Up close – the Strand
If you go down a tiny, steep alley just past the Savoy Hotel, you will find all that is left of the old Savoy Palace, the Queen’s Chapel. Geoffrey Chaucer was married here and in the eighteenth century John Wilkinson conducted illegal weddings advertising ‘five private ways by land to this chapel and two by water’, presumably so you could get away quickly if anyone turned up to put a stop to the nuptials.
Next to the Savoy is the Coal Hole, a great pub where Edmund Kean the actor formed the Wolf Club for repressed husbands whose wives wouldn’t let them sing in the bath. Richard D’Oyly Carte built a theatre here, also called the Savoy, for Gilbert and Sullivan. It was rebuilt in the late 1920s and is a lovely example of Art Deco.
The Savoy Hotel had the first suites of rooms in England and the first electric ascending rooms. The dance floor rises as well. It’s a great place to have tea, but a riverside suite will cost you several hundred pounds a night. Auguste Escoffier was chef here and he invented peach melba in honour of Dame Nelly Melba, the Australian soprano who stayed regularly. I used to see Richard Harris there a lot, particularly in the Coal Hole, where he always appeared to be talking, not to friends, but to people he’d just met. He had a permanent suite in the hotel. Nice, if you don’t like washing up or housework.
Further east along the Strand is Aldwych with one of my favourite parish churches in London, St Mary-le-Strand. Pop your nose in. The interior is like a jewel box, a riot of Italianate baroque.
One palace that does remain is Somerset House on the Strand. Somerset House was rebuilt in the eighteenth century as offices for civil servants in impressive Portland stone. This elegant baroque courtyard looks more like a palace than nearly anything else in London. The original renaissance palace that stood there was built for Edward Seymour who was made executor of Henry VIII’s will. The new King, Edward VI, was only nine, so a council of regency was formed to help the little guy out. Edward Seymour was his uncle (the new king was Jane Seymour’s son, the only male heir to Henry). Now in a powerful position, he had himself made the Duke of Somerset and set about building himself a great palace befitting his new status. However, he did not enjoy his dukedom or his palace, because he got his head chopped off a few years later. But the name stuck and this is Somerset House, home to three fantastic art collections, the best of which is the Courtauld.

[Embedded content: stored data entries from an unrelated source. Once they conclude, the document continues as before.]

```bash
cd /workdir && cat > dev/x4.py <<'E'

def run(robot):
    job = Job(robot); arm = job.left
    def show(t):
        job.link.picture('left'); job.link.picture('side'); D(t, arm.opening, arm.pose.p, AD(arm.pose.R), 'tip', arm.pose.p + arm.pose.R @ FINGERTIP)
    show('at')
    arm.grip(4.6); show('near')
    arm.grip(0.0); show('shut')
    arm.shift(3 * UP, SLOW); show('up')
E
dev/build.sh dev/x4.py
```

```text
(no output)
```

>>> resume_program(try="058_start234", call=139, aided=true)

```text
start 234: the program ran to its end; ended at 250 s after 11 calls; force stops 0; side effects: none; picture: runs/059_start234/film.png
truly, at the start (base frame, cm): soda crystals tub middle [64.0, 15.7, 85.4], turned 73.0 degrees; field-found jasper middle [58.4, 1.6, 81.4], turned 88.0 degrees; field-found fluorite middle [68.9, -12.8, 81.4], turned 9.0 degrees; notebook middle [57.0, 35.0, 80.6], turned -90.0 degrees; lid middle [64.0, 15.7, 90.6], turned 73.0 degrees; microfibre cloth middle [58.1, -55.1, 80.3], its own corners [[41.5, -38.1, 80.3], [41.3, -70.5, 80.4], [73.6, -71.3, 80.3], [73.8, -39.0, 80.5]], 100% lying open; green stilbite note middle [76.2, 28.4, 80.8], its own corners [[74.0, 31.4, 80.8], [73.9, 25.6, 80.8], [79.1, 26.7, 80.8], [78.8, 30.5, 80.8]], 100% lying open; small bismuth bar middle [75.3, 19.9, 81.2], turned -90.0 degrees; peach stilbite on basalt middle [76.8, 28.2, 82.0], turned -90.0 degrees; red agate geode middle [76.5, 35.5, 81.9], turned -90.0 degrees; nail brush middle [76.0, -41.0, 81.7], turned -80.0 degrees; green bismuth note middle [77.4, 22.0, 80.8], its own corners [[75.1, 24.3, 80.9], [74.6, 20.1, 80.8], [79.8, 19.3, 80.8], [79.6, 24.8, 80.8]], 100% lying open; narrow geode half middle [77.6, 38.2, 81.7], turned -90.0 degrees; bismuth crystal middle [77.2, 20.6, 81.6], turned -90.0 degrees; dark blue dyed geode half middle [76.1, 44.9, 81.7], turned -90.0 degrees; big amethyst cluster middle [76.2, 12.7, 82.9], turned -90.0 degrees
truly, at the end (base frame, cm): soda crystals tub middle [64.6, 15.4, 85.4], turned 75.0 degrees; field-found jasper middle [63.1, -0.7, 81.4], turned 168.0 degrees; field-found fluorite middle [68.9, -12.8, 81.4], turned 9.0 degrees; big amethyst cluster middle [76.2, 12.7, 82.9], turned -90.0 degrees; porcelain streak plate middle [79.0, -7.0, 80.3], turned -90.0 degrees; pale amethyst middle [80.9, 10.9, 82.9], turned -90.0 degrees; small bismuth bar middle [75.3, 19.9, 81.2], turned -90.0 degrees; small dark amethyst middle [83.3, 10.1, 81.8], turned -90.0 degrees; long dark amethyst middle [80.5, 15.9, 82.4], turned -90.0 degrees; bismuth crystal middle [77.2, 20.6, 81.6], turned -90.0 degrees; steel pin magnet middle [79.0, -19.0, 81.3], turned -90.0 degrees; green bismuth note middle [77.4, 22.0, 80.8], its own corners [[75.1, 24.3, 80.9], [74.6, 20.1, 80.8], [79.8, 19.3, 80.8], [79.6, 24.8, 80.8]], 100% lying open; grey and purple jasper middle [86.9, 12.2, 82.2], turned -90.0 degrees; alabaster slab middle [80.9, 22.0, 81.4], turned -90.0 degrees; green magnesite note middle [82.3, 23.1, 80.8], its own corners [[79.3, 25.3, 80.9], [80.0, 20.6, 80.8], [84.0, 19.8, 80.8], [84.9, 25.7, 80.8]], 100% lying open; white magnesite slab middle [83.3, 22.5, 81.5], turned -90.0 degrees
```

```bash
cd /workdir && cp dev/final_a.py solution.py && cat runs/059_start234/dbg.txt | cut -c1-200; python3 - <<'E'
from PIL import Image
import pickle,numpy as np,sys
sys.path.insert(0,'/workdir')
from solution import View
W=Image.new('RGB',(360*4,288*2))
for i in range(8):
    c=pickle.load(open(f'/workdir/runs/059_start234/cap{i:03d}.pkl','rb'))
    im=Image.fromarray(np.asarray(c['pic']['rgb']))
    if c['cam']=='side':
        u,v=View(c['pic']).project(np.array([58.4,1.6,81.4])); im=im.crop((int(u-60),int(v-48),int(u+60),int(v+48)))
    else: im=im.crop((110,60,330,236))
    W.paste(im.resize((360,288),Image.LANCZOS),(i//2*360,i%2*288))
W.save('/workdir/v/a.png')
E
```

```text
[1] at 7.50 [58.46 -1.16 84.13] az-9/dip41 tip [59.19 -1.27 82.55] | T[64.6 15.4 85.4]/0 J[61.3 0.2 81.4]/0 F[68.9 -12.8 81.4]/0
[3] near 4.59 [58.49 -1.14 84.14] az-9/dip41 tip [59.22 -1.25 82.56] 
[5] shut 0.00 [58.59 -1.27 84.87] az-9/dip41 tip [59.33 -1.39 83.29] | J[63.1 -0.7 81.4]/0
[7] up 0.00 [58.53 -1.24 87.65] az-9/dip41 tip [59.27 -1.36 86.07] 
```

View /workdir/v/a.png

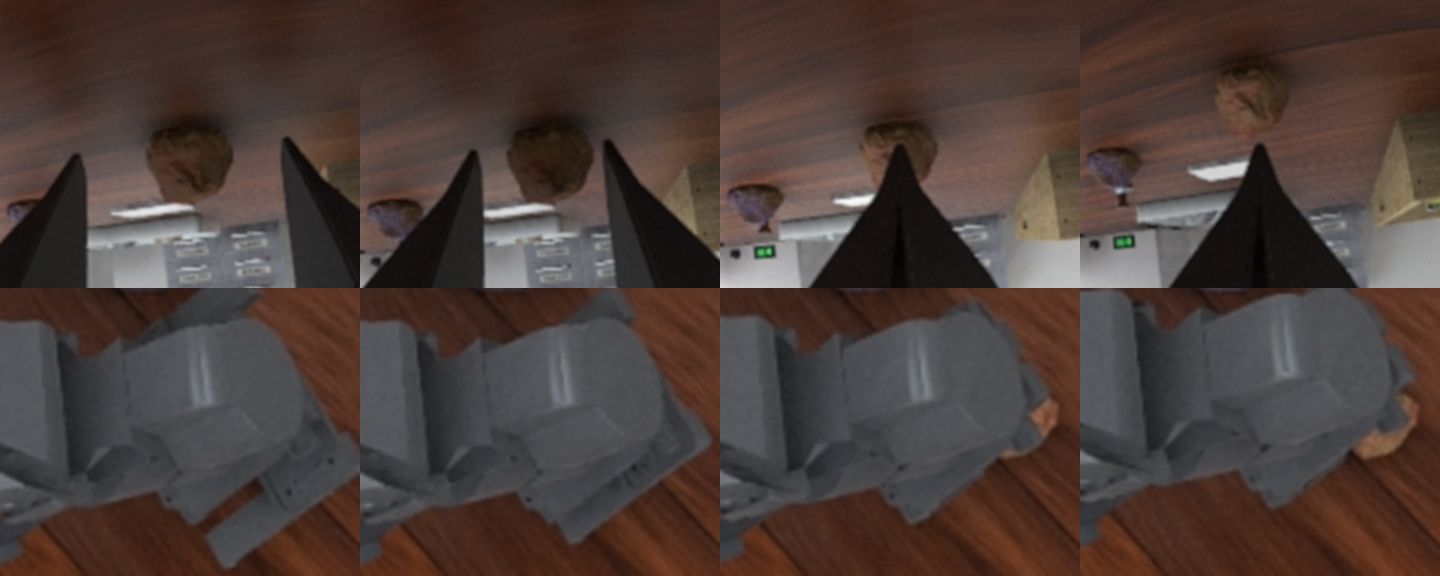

It was George III who ordered these buildings constructed. Look for the statue of him here. It’s hilarious. It looks nothing like him, the sculptor was so eager to flatter that George’s wife Queen Charlotte had no idea who it was. There are now fifty-five fountains here, which dance on the hour and half-hour and are lit up at night. There are tables and chairs strewn around which don’t belong to any café and a few clever people have realised you can take a picnic and a bottle of wine and just sit. If you have children on a warm day they will just run in and out of the fountains for hours, quite safely as there is no traffic and it’s very difficult for them to escape out of sight. If it is winter there may be an ice-skating rink.
Walk through the magnificent courtyard towards the river and out on to the balcony. There are tables set out in an outdoor café that no one seems to find where you will get a fantastic view over the river. This huge balcony leads on to Waterloo Bridge. You could walk over and see if there’s anything on at the National Theatre (where there’s often free music in the foyer), the National Film Theatre (literally under the bridge and with a great happening bar), the IMAX cinema (on top of the bridge) or the Royal Festival Hall. Music, drama and film, then, for an evening’s entertainment after your walk.